Ableitung vorliegend durch Schutzzusammenhang begründbar
Art. 3 der Richtlinie 2011/95 gestatte es den Mitgliedstaaten, günstigere Normen zur Entscheidung darüber, wer als Flüchtling gelte, zu erlassen, sofern sie mit dieser Richtlinie vereinbar seien. Erforderlich sei ein Zusammenhang mit dem Zweck des internationalen Schutzes. Dieser liege vor, wenn wie hier die Flüchtlingseigenschaft kraft Ableitung von einer als Flüchtling anerkannten Person automatisch auf das minderjährige Kind unabhängig davon erstreckt werde, ob dieses Kind selbst die Voraussetzungen für die Zuerkennung dieser Eigenschaft erfülle, und zwar auch dann, wenn es im Aufnahmemitgliedstaat geboren worden sei, wie dies in der im Ausgangsverfahren in Rede stehenden Rechtsvorschrift zur Wahrung des Familienverbands der Flüchtlinge vorgesehen sei.
Richtlinienvorbehalte müssen beachtet werden
Gleichwohl könne es Situationen geben, in denen die automatische Erstreckung der Flüchtlingseigenschaft mit der Richtlinie 2011/95 unvereinbar wäre. So würde es zum einen dem in Art. 3 der Richtlinie 2011/95 niedergelegten Vorbehalt zuwider laufen, wenn ein Mitgliedstaat Bestimmungen erlassen würde, die die Rechtsstellung des Flüchtlings einer Person gewähren, die hiervon nach Art. 12 Abs. 2 der Richtlinie ausgeschlossen ist. Zum anderen schließe der Vorbehalt in Art. 23 Abs. 2 der Richtlinie 2011/95 aus, dass die der Person, der internationaler Schutz zuerkannt worden sei, gewährten Leistungen auf einen Familienangehörigen dieser Person erstreckt werden, wenn dies mit der persönlichen Rechtsstellung des Familienangehörigen unvereinbar ist. Im vorliegenden Fall sei nicht ersichtlich, dass die Betroffene aufgrund ihrer tunesischen Staatsangehörigkeit oder eines anderen Merkmals ihrer persönlichen Rechtsstellung Anspruch auf eine bessere Behandlung in Deutschland hätte als die Behandlung, die sich aus der kraft Ableitung vorgenommenen Erstreckung der ihrem Vater zuerkannten Flüchtlingseigenschaft ergebe.

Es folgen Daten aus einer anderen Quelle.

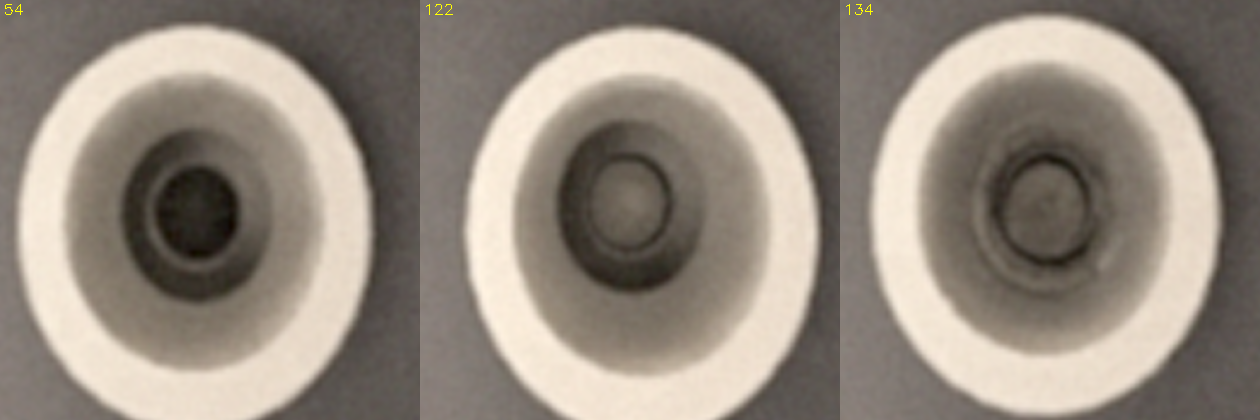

Ausreiseoption der gesamten Familie nach Tunesien irrelevant
Der Gerichtshof hat klargestellt, dass vorliegend die Vereinbarkeit günstigerer nationaler Bestimmungen mit der Richtlinie nicht davon abhänge, ob es der Klägerin und ihren Eltern möglich und zumutbar sei, ihren Aufenthalt in Tunesien zu nehmen. Da Art. 23 der Richtlinie darauf abziele, dem Flüchtling den Genuss der ihm durch die Flüchtlingseigenschaft verliehenen Rechte zu ermöglichen und dabei zugleich seinen Familienverband im Hoheitsgebiet des Aufnahmemitgliedstaats zu wahren, könne die für die Familie bestehende Möglichkeit, ihren Aufenthalt in Tunesien zu nehmen, nicht Grundlage dafür sein, den Vorbehalt in Art. 23 Abs. 2 so zu verstehen, dass er es ausschließe, dem Kind die Flüchtlingseigenschaft zuzuerkennen, da eine solche Auslegung bedeuten würde, dass der Vater auf das ihm in Deutschland gewährte Recht auf Asyl verzichten müsste.